Being permissible is when you let the child to do whatever they want, whenever they want; you give them unrestricted freedom and have no control.
#Mistake 3: Using yelling and punishment
If this is bad then another oft-repeated mistake is yelling or shouting or dishing out punishments. You’ll never get your child disciplined this way. But you’ll certainly have rebels on your hands.
#Mistake 4: Lack of responsibility
The important step is to take responsibility. Parents need to take responsibility and be prepared to put in the effort to do this. It’s not glamorous or exciting.
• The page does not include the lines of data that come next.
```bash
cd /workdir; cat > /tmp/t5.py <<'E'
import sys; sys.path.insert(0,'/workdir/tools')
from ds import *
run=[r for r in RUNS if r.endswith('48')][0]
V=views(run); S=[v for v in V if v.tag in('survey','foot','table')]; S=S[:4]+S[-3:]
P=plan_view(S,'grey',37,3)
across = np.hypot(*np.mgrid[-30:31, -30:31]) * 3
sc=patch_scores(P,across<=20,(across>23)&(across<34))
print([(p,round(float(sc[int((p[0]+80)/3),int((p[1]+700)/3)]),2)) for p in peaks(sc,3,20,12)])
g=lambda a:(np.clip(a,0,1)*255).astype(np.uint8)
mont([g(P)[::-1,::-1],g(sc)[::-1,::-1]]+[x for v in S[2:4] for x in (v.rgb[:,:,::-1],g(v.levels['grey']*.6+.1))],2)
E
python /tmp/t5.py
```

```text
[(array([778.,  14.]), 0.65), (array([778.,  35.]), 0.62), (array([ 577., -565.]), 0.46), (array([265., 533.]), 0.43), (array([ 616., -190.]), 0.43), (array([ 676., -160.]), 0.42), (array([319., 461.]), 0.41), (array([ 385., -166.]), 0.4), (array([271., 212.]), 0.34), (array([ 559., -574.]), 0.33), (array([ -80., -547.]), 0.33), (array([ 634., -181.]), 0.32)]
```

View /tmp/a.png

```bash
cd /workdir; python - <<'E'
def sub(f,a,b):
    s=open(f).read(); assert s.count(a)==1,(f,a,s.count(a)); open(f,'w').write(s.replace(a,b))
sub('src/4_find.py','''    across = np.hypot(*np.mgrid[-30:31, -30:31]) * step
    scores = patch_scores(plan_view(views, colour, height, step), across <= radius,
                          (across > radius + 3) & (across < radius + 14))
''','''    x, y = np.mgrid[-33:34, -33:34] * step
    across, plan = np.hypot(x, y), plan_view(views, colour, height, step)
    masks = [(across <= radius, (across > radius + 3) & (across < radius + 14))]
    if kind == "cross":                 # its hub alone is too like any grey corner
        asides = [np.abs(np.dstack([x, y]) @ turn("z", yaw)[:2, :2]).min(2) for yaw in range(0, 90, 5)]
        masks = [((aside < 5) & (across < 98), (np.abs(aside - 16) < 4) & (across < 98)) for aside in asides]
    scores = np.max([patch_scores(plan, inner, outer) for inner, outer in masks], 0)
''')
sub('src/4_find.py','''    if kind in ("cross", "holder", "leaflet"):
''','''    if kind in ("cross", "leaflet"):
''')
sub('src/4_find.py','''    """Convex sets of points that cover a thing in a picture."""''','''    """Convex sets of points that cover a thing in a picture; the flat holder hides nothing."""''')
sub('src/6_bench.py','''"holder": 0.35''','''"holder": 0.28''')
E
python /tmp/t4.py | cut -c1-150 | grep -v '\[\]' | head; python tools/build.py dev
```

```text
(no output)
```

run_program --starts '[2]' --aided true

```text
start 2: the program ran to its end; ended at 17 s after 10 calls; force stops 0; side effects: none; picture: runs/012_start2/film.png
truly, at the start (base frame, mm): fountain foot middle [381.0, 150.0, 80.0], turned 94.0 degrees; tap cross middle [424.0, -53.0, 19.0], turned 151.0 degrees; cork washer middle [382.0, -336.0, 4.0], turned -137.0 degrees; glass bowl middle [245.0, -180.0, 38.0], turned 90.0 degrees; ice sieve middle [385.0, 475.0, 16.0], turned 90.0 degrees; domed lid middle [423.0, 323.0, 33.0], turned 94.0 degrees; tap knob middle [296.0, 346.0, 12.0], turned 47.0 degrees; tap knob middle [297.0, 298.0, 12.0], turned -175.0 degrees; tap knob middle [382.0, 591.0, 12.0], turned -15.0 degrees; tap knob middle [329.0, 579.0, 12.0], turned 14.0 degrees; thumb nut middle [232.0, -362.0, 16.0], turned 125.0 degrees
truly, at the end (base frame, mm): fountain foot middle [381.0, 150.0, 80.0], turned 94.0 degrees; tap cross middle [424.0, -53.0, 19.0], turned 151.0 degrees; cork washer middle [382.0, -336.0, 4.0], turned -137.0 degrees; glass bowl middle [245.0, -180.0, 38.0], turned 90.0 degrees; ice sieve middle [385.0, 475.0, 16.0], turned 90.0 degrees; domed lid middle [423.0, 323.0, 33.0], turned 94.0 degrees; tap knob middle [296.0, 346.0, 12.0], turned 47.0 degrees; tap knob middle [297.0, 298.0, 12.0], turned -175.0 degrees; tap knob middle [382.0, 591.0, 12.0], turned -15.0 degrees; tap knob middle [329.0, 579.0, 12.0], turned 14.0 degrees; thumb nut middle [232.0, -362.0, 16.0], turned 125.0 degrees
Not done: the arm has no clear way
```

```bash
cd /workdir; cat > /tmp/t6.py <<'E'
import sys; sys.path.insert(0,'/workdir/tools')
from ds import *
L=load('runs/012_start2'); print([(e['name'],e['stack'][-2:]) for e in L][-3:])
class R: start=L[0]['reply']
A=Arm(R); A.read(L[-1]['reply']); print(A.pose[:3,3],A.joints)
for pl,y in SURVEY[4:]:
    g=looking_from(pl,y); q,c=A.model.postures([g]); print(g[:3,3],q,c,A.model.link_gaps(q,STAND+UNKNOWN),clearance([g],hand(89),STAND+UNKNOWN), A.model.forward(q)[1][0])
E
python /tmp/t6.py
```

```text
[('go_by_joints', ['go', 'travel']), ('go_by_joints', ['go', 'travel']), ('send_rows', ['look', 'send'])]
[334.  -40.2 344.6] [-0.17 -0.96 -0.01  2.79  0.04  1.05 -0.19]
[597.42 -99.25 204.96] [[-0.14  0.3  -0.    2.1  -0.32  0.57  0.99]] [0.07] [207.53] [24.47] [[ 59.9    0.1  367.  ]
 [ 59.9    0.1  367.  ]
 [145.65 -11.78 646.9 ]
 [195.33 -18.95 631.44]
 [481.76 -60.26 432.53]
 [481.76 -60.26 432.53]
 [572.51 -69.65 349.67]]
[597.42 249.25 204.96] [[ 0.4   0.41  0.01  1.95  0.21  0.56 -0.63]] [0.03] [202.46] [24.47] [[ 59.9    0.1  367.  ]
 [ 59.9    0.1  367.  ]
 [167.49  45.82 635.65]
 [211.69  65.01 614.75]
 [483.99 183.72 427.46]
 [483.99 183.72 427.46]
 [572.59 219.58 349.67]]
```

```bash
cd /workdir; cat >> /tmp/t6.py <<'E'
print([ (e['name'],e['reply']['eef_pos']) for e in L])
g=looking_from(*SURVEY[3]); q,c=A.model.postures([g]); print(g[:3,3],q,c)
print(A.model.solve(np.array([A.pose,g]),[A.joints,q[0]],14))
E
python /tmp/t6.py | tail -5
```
Most shy away from it and that’s when the problems begin. The results can be seen by all.
Remember, the onus of how the child turns out – good or bad – remains always with you.
How to practice discipline effectively
You know what needs to be avoided, where parents go wrong. So, what works?
What works is maintaining a calm, firm inconsistent communication. What you expect from them must be clearly conveyed.
These expectations must be age appropriate. Reinforce the good behaviour or acceptable actions by encouraging repetition.
Focus on consistency and explain the consequences. Once they understand why they’re doing what they’re doing, they’ll be more likely to follow through without resisting.
Become the role model so they can learn by watching you. If you make your bed every morning, then getting them to do it will be a lot easier.
Long Term Wins That Discipline Builds In Children
Ensuring that the child is disciplined doesn’t mean they’ll end up behaving like the Von Trapp kids (from the Sound of Music).
It will instead teach the kids to be independent and resilient. They will develop strong work ethics and decision making abilities.
Imagine your child growing up to be someone who manages stress well, respects boundaries and build strong relationships? Well that’s a gift of the discipline ingrained in him.
This is what you’ve been trying to inculcate in your child, isn’t it? What you can do to start this process is:
- Create predictable routines, like having fixed bedtime or study time.
- Make colourful visual schedules or charts for younger kids. Stick it in their room or on the cupboard for them to see it regularly.
- Praise effort and consistency, not just achievement. Every little step is a step closer to the goal.
- Practice what you preach; children follow example better, not instruction. Make your bed or help in the kitchen. The children will soon join you.
- Be patient; learning discipline takes time. You’re working to build their future. Enjoy the process.
Final Thoughts
Do you still think discipline is outdated?
Disciplined person is often fodder for jokes and silly caricatures. But do you realise that the jokes on them, the jokers? The disciplined do, indeed, dominate.
Being disciplined is enjoying freedom responsibly. That’s because as someone rooted in organised and structured thought process, they’re able to deal with life more efficiently.
By ensuring to introduce discipline in your child life, you’re shaping a strong, kind and capable human. One consistent action at a time.
Still think discipline is redundant or obsolete or unnecessary? What kind of future are you preparing your child for?
What message is your approach to discipline sending your child today?